Прохожу мимо Бэкса на кухню и оглядываюсь по сторонам. Открыв несколько шкафчиков, я нахожу пару кастрюль и кухонную утварь.
— Спагетти будешь?
— Конечно. — Он протягивает руку и тянется к одному из верхних шкафов, доставая бутылку вина. — Чтобы было не так больно.
Взяв пару бокалов, он разливает вино.
— Вот, — и протягивает мне бокал, — выпей.
— Чтобы… эм… заглушить боль, — говорю я, нерешительно протягивая бокал вперед.
— Чтобы заглушить боль, — соглашается он и чокается своим бокалом с моим.
Если получится заглушить боль, которую я ношу с собой два года, то это вино окажется потрясающим.
Глава 8
Бэкс
Как хорошо, что у меня еще есть вино в запасе. Глядя на часы, стараюсь понять, как так получилось, что с четырех часов дня мы досидели до полуночи. Хотя, пустые бутылки могут подсказать ответ. Финли словно танцует по квартире, поправляя предметы, будто была здесь уже сотню раз. Может и была. Не знаю, насколько они были близки с отцом. Он всегда заполнял пустое место в людских жизнях. Хотел усыновить и вырастить сирот. Забрать себе раненых животных и вылечить все болезни в мире. Отец был хорошим человеком, таким, каким мне, вероятно, никогда не стать.

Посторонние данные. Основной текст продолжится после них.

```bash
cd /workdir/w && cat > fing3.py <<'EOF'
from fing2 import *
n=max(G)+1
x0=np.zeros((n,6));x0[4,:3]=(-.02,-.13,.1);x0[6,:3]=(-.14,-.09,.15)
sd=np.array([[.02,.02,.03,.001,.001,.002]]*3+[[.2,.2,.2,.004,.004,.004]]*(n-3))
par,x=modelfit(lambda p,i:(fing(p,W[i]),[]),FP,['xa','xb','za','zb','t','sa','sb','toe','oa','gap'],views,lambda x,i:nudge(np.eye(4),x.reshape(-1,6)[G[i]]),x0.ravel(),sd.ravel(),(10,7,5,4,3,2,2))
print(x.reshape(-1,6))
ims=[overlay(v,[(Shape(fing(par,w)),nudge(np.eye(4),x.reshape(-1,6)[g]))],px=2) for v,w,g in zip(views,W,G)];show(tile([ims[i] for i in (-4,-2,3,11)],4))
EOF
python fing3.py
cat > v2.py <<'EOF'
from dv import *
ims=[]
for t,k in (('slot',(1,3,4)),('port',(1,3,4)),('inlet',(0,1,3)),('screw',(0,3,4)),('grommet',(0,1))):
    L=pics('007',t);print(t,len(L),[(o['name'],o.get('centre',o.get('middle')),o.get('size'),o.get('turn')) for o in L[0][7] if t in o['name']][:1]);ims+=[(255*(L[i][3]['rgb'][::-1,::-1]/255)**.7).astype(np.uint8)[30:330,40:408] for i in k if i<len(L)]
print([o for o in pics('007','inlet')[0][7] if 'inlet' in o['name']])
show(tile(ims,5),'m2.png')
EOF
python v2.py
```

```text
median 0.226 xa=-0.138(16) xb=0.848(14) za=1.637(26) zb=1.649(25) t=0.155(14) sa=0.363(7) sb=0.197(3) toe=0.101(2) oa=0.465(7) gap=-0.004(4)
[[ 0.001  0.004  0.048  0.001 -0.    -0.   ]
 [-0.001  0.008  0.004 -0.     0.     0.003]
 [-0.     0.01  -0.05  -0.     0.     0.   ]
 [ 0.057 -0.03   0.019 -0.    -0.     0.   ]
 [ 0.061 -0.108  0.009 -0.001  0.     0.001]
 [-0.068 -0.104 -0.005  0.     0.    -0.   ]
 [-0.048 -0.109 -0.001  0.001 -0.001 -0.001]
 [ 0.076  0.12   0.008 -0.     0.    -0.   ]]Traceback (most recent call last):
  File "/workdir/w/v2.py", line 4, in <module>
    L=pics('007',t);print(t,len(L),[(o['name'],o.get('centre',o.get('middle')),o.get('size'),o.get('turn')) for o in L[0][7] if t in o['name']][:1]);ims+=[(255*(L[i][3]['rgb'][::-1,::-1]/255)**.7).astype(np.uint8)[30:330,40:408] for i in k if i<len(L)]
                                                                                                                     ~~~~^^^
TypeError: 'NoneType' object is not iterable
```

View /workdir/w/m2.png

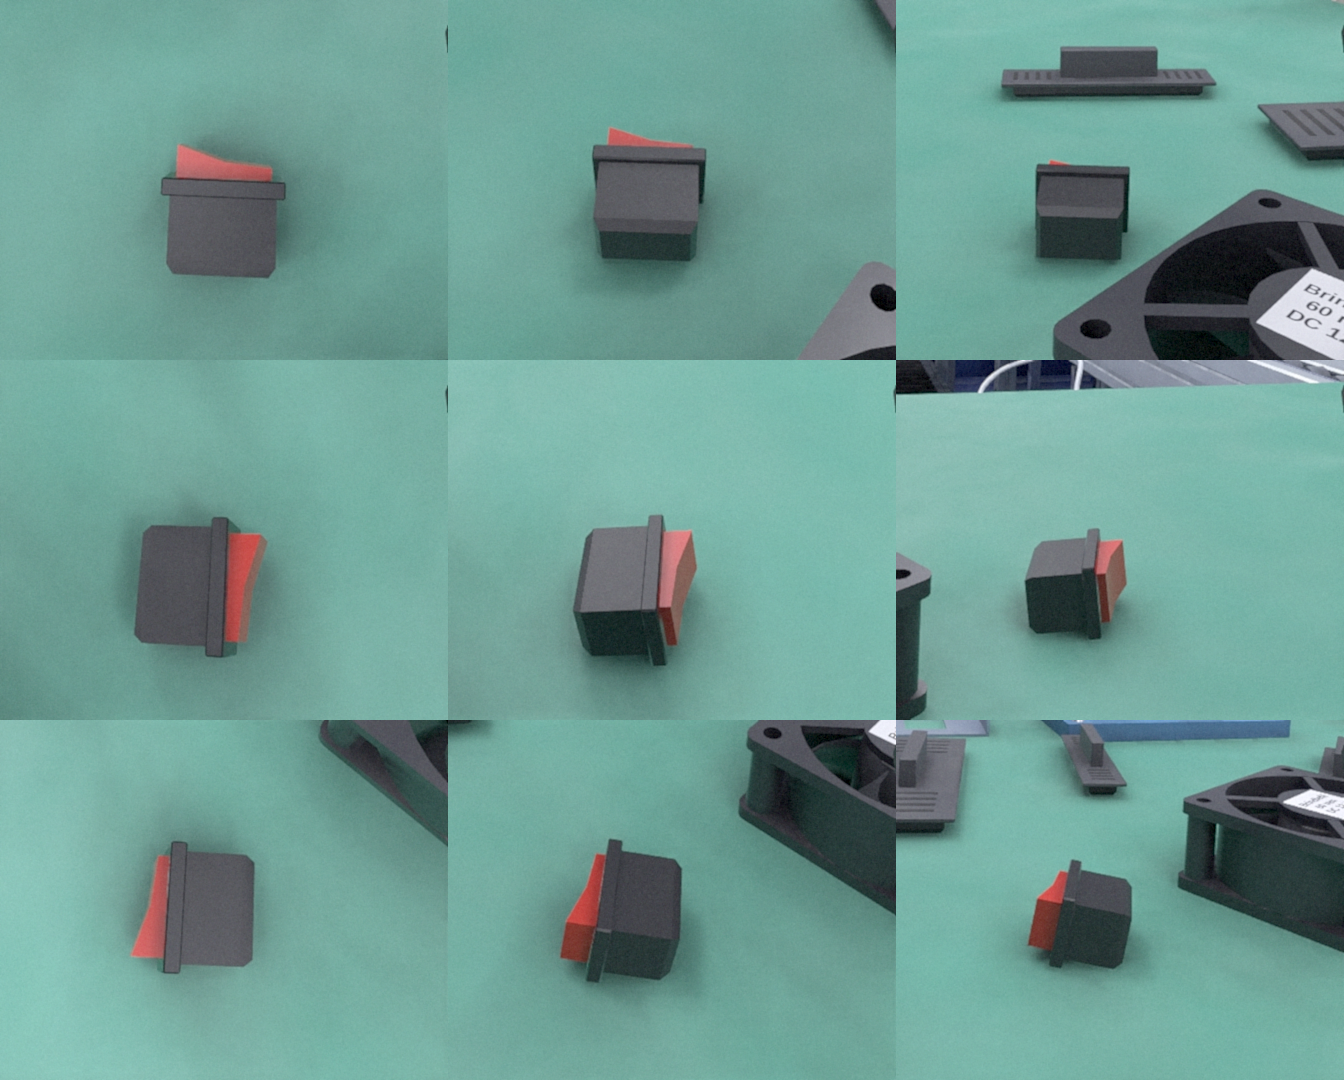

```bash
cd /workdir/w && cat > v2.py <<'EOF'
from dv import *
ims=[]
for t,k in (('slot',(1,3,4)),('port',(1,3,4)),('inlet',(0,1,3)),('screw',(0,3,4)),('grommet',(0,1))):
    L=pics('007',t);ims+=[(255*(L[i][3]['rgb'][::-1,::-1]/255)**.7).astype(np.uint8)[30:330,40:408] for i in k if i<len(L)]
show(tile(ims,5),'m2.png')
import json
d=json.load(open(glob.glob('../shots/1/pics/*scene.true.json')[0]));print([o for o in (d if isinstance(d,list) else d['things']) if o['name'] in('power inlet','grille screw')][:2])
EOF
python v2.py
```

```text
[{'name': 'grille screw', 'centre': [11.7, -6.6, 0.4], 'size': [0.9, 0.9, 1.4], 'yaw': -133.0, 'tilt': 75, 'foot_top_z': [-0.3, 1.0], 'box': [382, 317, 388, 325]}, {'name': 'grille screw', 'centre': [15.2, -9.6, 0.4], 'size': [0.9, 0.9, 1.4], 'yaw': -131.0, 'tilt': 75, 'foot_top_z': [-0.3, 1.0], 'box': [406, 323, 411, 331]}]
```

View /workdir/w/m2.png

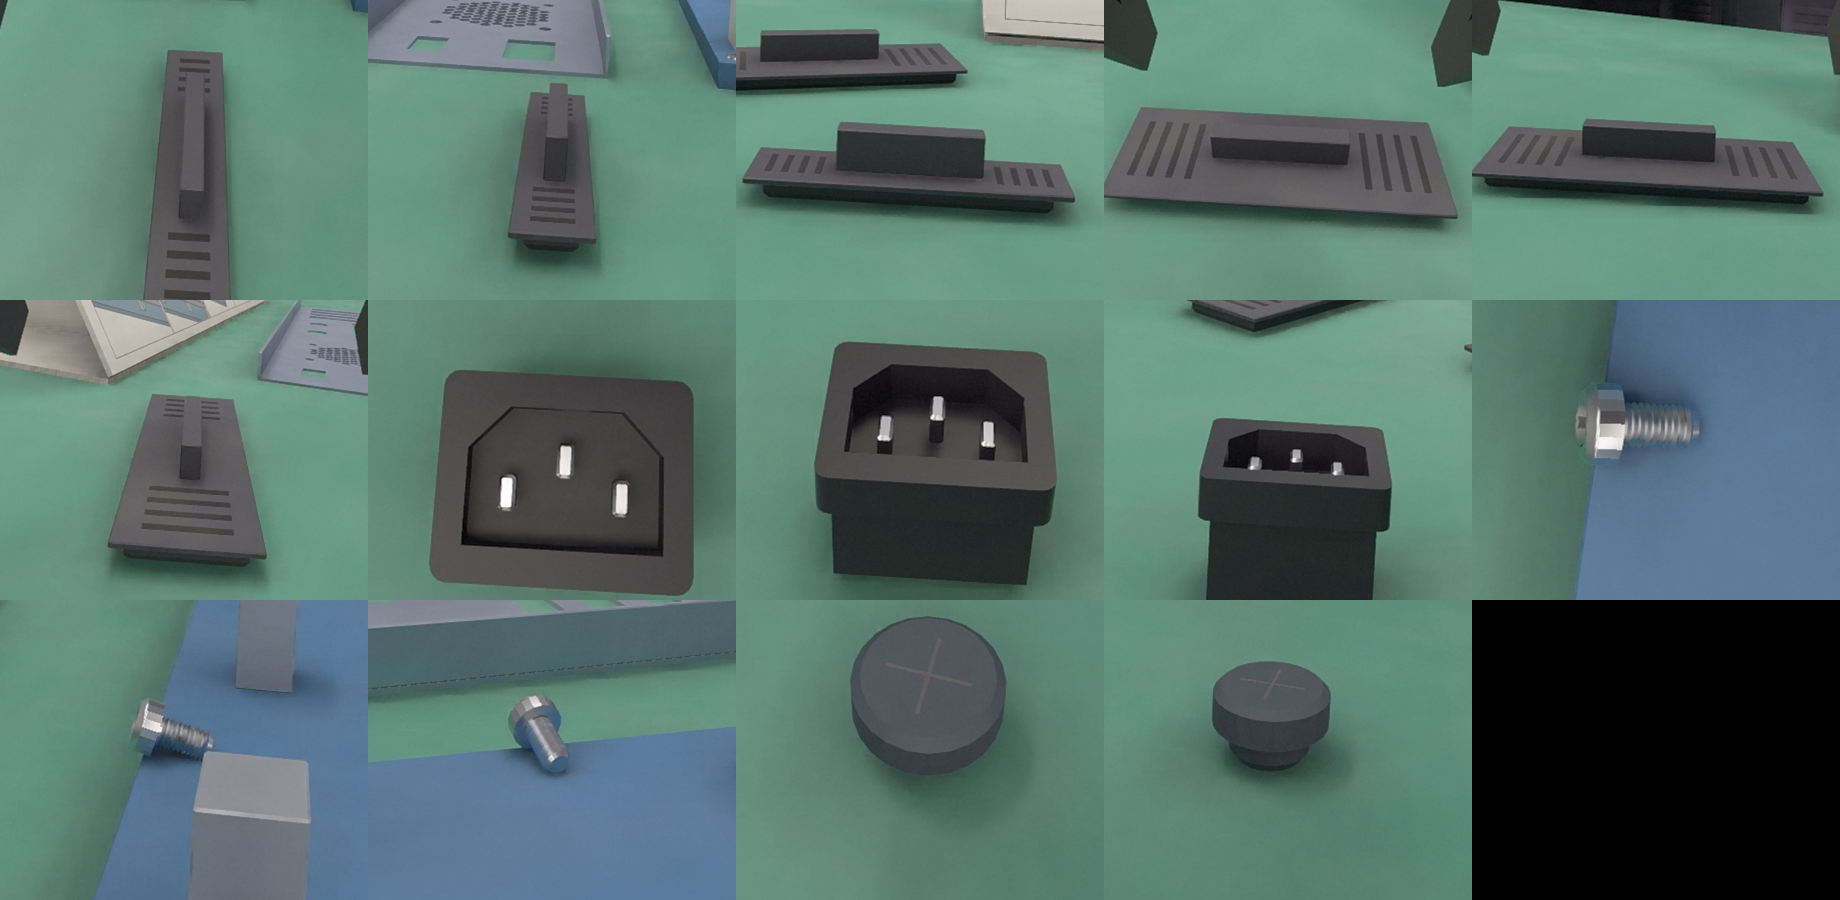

Финли напевает рождественские песни и улыбается впервые с тех пор как мы встретились. Теперь это уже официально вчера.
— У тебя милая улыбка, — говорю я ей.
Присаживаюсь на деревянное кресло у окна и баюкаю свою пульсирующую от боли руку на груди. Это была всего лишь дурацкая ветка, но, черт, как же болит рука.